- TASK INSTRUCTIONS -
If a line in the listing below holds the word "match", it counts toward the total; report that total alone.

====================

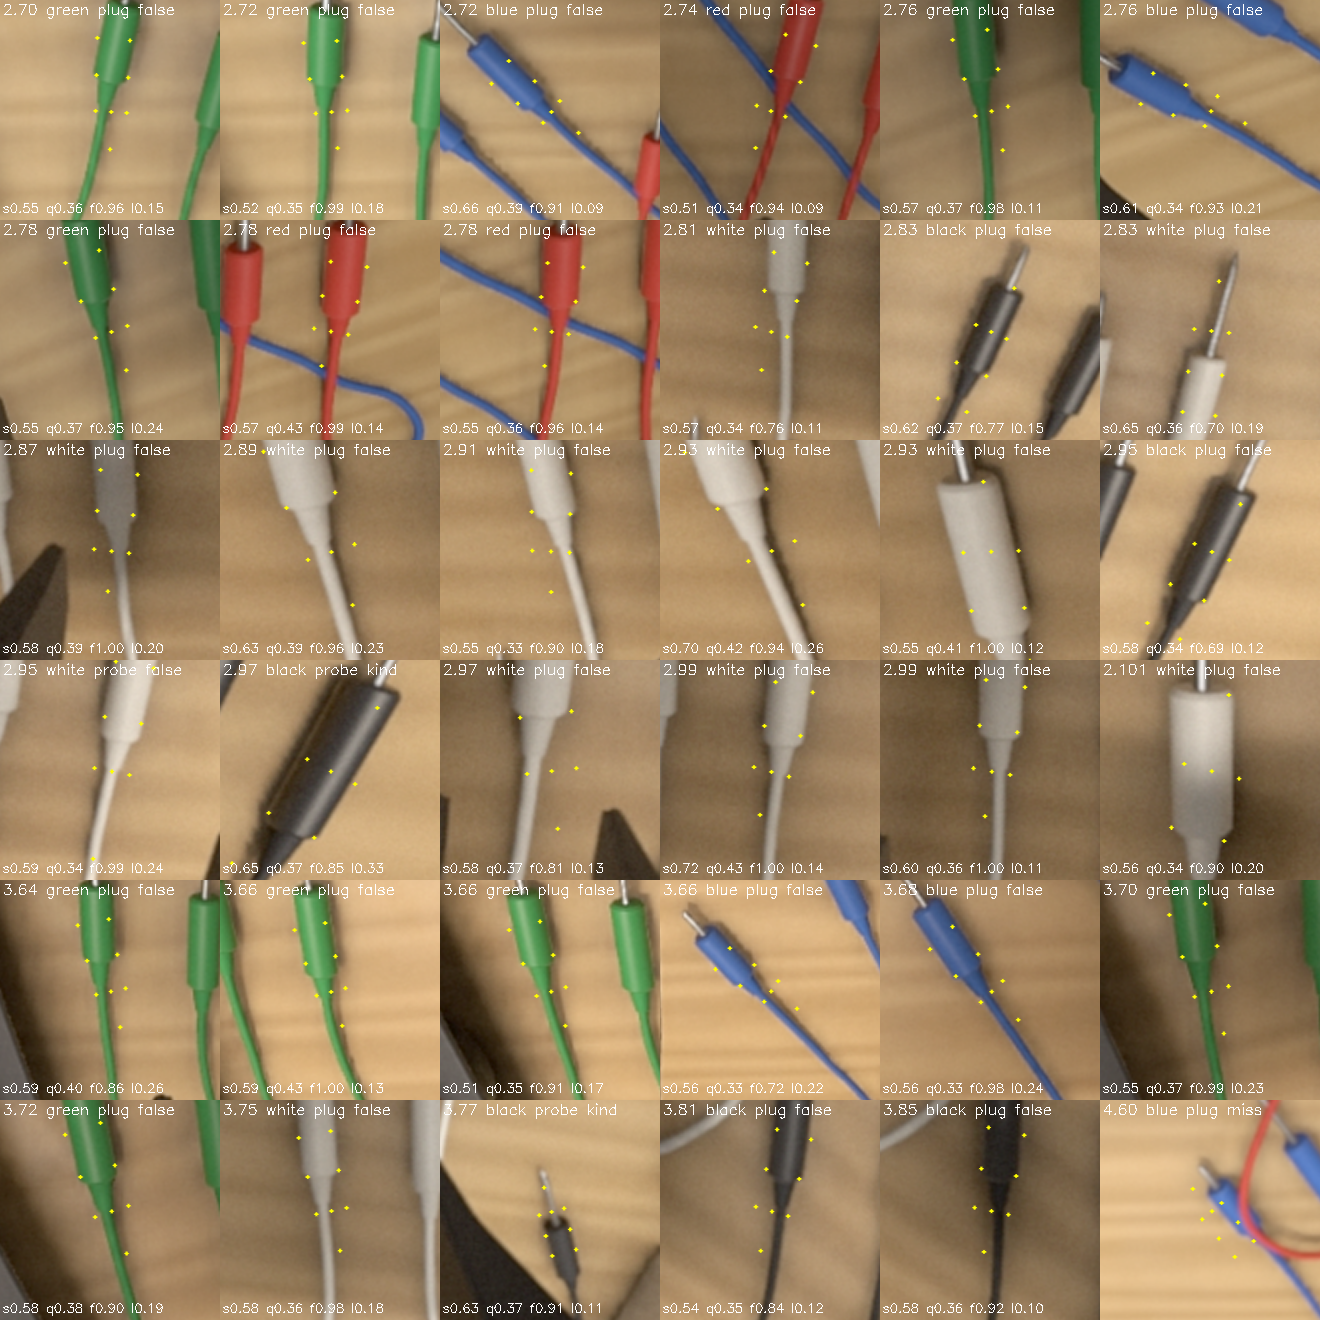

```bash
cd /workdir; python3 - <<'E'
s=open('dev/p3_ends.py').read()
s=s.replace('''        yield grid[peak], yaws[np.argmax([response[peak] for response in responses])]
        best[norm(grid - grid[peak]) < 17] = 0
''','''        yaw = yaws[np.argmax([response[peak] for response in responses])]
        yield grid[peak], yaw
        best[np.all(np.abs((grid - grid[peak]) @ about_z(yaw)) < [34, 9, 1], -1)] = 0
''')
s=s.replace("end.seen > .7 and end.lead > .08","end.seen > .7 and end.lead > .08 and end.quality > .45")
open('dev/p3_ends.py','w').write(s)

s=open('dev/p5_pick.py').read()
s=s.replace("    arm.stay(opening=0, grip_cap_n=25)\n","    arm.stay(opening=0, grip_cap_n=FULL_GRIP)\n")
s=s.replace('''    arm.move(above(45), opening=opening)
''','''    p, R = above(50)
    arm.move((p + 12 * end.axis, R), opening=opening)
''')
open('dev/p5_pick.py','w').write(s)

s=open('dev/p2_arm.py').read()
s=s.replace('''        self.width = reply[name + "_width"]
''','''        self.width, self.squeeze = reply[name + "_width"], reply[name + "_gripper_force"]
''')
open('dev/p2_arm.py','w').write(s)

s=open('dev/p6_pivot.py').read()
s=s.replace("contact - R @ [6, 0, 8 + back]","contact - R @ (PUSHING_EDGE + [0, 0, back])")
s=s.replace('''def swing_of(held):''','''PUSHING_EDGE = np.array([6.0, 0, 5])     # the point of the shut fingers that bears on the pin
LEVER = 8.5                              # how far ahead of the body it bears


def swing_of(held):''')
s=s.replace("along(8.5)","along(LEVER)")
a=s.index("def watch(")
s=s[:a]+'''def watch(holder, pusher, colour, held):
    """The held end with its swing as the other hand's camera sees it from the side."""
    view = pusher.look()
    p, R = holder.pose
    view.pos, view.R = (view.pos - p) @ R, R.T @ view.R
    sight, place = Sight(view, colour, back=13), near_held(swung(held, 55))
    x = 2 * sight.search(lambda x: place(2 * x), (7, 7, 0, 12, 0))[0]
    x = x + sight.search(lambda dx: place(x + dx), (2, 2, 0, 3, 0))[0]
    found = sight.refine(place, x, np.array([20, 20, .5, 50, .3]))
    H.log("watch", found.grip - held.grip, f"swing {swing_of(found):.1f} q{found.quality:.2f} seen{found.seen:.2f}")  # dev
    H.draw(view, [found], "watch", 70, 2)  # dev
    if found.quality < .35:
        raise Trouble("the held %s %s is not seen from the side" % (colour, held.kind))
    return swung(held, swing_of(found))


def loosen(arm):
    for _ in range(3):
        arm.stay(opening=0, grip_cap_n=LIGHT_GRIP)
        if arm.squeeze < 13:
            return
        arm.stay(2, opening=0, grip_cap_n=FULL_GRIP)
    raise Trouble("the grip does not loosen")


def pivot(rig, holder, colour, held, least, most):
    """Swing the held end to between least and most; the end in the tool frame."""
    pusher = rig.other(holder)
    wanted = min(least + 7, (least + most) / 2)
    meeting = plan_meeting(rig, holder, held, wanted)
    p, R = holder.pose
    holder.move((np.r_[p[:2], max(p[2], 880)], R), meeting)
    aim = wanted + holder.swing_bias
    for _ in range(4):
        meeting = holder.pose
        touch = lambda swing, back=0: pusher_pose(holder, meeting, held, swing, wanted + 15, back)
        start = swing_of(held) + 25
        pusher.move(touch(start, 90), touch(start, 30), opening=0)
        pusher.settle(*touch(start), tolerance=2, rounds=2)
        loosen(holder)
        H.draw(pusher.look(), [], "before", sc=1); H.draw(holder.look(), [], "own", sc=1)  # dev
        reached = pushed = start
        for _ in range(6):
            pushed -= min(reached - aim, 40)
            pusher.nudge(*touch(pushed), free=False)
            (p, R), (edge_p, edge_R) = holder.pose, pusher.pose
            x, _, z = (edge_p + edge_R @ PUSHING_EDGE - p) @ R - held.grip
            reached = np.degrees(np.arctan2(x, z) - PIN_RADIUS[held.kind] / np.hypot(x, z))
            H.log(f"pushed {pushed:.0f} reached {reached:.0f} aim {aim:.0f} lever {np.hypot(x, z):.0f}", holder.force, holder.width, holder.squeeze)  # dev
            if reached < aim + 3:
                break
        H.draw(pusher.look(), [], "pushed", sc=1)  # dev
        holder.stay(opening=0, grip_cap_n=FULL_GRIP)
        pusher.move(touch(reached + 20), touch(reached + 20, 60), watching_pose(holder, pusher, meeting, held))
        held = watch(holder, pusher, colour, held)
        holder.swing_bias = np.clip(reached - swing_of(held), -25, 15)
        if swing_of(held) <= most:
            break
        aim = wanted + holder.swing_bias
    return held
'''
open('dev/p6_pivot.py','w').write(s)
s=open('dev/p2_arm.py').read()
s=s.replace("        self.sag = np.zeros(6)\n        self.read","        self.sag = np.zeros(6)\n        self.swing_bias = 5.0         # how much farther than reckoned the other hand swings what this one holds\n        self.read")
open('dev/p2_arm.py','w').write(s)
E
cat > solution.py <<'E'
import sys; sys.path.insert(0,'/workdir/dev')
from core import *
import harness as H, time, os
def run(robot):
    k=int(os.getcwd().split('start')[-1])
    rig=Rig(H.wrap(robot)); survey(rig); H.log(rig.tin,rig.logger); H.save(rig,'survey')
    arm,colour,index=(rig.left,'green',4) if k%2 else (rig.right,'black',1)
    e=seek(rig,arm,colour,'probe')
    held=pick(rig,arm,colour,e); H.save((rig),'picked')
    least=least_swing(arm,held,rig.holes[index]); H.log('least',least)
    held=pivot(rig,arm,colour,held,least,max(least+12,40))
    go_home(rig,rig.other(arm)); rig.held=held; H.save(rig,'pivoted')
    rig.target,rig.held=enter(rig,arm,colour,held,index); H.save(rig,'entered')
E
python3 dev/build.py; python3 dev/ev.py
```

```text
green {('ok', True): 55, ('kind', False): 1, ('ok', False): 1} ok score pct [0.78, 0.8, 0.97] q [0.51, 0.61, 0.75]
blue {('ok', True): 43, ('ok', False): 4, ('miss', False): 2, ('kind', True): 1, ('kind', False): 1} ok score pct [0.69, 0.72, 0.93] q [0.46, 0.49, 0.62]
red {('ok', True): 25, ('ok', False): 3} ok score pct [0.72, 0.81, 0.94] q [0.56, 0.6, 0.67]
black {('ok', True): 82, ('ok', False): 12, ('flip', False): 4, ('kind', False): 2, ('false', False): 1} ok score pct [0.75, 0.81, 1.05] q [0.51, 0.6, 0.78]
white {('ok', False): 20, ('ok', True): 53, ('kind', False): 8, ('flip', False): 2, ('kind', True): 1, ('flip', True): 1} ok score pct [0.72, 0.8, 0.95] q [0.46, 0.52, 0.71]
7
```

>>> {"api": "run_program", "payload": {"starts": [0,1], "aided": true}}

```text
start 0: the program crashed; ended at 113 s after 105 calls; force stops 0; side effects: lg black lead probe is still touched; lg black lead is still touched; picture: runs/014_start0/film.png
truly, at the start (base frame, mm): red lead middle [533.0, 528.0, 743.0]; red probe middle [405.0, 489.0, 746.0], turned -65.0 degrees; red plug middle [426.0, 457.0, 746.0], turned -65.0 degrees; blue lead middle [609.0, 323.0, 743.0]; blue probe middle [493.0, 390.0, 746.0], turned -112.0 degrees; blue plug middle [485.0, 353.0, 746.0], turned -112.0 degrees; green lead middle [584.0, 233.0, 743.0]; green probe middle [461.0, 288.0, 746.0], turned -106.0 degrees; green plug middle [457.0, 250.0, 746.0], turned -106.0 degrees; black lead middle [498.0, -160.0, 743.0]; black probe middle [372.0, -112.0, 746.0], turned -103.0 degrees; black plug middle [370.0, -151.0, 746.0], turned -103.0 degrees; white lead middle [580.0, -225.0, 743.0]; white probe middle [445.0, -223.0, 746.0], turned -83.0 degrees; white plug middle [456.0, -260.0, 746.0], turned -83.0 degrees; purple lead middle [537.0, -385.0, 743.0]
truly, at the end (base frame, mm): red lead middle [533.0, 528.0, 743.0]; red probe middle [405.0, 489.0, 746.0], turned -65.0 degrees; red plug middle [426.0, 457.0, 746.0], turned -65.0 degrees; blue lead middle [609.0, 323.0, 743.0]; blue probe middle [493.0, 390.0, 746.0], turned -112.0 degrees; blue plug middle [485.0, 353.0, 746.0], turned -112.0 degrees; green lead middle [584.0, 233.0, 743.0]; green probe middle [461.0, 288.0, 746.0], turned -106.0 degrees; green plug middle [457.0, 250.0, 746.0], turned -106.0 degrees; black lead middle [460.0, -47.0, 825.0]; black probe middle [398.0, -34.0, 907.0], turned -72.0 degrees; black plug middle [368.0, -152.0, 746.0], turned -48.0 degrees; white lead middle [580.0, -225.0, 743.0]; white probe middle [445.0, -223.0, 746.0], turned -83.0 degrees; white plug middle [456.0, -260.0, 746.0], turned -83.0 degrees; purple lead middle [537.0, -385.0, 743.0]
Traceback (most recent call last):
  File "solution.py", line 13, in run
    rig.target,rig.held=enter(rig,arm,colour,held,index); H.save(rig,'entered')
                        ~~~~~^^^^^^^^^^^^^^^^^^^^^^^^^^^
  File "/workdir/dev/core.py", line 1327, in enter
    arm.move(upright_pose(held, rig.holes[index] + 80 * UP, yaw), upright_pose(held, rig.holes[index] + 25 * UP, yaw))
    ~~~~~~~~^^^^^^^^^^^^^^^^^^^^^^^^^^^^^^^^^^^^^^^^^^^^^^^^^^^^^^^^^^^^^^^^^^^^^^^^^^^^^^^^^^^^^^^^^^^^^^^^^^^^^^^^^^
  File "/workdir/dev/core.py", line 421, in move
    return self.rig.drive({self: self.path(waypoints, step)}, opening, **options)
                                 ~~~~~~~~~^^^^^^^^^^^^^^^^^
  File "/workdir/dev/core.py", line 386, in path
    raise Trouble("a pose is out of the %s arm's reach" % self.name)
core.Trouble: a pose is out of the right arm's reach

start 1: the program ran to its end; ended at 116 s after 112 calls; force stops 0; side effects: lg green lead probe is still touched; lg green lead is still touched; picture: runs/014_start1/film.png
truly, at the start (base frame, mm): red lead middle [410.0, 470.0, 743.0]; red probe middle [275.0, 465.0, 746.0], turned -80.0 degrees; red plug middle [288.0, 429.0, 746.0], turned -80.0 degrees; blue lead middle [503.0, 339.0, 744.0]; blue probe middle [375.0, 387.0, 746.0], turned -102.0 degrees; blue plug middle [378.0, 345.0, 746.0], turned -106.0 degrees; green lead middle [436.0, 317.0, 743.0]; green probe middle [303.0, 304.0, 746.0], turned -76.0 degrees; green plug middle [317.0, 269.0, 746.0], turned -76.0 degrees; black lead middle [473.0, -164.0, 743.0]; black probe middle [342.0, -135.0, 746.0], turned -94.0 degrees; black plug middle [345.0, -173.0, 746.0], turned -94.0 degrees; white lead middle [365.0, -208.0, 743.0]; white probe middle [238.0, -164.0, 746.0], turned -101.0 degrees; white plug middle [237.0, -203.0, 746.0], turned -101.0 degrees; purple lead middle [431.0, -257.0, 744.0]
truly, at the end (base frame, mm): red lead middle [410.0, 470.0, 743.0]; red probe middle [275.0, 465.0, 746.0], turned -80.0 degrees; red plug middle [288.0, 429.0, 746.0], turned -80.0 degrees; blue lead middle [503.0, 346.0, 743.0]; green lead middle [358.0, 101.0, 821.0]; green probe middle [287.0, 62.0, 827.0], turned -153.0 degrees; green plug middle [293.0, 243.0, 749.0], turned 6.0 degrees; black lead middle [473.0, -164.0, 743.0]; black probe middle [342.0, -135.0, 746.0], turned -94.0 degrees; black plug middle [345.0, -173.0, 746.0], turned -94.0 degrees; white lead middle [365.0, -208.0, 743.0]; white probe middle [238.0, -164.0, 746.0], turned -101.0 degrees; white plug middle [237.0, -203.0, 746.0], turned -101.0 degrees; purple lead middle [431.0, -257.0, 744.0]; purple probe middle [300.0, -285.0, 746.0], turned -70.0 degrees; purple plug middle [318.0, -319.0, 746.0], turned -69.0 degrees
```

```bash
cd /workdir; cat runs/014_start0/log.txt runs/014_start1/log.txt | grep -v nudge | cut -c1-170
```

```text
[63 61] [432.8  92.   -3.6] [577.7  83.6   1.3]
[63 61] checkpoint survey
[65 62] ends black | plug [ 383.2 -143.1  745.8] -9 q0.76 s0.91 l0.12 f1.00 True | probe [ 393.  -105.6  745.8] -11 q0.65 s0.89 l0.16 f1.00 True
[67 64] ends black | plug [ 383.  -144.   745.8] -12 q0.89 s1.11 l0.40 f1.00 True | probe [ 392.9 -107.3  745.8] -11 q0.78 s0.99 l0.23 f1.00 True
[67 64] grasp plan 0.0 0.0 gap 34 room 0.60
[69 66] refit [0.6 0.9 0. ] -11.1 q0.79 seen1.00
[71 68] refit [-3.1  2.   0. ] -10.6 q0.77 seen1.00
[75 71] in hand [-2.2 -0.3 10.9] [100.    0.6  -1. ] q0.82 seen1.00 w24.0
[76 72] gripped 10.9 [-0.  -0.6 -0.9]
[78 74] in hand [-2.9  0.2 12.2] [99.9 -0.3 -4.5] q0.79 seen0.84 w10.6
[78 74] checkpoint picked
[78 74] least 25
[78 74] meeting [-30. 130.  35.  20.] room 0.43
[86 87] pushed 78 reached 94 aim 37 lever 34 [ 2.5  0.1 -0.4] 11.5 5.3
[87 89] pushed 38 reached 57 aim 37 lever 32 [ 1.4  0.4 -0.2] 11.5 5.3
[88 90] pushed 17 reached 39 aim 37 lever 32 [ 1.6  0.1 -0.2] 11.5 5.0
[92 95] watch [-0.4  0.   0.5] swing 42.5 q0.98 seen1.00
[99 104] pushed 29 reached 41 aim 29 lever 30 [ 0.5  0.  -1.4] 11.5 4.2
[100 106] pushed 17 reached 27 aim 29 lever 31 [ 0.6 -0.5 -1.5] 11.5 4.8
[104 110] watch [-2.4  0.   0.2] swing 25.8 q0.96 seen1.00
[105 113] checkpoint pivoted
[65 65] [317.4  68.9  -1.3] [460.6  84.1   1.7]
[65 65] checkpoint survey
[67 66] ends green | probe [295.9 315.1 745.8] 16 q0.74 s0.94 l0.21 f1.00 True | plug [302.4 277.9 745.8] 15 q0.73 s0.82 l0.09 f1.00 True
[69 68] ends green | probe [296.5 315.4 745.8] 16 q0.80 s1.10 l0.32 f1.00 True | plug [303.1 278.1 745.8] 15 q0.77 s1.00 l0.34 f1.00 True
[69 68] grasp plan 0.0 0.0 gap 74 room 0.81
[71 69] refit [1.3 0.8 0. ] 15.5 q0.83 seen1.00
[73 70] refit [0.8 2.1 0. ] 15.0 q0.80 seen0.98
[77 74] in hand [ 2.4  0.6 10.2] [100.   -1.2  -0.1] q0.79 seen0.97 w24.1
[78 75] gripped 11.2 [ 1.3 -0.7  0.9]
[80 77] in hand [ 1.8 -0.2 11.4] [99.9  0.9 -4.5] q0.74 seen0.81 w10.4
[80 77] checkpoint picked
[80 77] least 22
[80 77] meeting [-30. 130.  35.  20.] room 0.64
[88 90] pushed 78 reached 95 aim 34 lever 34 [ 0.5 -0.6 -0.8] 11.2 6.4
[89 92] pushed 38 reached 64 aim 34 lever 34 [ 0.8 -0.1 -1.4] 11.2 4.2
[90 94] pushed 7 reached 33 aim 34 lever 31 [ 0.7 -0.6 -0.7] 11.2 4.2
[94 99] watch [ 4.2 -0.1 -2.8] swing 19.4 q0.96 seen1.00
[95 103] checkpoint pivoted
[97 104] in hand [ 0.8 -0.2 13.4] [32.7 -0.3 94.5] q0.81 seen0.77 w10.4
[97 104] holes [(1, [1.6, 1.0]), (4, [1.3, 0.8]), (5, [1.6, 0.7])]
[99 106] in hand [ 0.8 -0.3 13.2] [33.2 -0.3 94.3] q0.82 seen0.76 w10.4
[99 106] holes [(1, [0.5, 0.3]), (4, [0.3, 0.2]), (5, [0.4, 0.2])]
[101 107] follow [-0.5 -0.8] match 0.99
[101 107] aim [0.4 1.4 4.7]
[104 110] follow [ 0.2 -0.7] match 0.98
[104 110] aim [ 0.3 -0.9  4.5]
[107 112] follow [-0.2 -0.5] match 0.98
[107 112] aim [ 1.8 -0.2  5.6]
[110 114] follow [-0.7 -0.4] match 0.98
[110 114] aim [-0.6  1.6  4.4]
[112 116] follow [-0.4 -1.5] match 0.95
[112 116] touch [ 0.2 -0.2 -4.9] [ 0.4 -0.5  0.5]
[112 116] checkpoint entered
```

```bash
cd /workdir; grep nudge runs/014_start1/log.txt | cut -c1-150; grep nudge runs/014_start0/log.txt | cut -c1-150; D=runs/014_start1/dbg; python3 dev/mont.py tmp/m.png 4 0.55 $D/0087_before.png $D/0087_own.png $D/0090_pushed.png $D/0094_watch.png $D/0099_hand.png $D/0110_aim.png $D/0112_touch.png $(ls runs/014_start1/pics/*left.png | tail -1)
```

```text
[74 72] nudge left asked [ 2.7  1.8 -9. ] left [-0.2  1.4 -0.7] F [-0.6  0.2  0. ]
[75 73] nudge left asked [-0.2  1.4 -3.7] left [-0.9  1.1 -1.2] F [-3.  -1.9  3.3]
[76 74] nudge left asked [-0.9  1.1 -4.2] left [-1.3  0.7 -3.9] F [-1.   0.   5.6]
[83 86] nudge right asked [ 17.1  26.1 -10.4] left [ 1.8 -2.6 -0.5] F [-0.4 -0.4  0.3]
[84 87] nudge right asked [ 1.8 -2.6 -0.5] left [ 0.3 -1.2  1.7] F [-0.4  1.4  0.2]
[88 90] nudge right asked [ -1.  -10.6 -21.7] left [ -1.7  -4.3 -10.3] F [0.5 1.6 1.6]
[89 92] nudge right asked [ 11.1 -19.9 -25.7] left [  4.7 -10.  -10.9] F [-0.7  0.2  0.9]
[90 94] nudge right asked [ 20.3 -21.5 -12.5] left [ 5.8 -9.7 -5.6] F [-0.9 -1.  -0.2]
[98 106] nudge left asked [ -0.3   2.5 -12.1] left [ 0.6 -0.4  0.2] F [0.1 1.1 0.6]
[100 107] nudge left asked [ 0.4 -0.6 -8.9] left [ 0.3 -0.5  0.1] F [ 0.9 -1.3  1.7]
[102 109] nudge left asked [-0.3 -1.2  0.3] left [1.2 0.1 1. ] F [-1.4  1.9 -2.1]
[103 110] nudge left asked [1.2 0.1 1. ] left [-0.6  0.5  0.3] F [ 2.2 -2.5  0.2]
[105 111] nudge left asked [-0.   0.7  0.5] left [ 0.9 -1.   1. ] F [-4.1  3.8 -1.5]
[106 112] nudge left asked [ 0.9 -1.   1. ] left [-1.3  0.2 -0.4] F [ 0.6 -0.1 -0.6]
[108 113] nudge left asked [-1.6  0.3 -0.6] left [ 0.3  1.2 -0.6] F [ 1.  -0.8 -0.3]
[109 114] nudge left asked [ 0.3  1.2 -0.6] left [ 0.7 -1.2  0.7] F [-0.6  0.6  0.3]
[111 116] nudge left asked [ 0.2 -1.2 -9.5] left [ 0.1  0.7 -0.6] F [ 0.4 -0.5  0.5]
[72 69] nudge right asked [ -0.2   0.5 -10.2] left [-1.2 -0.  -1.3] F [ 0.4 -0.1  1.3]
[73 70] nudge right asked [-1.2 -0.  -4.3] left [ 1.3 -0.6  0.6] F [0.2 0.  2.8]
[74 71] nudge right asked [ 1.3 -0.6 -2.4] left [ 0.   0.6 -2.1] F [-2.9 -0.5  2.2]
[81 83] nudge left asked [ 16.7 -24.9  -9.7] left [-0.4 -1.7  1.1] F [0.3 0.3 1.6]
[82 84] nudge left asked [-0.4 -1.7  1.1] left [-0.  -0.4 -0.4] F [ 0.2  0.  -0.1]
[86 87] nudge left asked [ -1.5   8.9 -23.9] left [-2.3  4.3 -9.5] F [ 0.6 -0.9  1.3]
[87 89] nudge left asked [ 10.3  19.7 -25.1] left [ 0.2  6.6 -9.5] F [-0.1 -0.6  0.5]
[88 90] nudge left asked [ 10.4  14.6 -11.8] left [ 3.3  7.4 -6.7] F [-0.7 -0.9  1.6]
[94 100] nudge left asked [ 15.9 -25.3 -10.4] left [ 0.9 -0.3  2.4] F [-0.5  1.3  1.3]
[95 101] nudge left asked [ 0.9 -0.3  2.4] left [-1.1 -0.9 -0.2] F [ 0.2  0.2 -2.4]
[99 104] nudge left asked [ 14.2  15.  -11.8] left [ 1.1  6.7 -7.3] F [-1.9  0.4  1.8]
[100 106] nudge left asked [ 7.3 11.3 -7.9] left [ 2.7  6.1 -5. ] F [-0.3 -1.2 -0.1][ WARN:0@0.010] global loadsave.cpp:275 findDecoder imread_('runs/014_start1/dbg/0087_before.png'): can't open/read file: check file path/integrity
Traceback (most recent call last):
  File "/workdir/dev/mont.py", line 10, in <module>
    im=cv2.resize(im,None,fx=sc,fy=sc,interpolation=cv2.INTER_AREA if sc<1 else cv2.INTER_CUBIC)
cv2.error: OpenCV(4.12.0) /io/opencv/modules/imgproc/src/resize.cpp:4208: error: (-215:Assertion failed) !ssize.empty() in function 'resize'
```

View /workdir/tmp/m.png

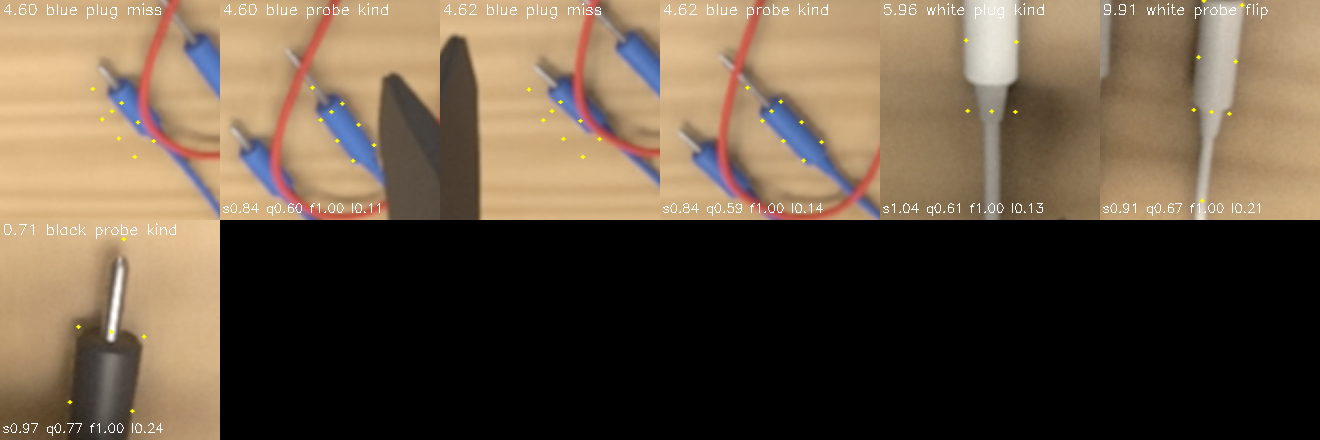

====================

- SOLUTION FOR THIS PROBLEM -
5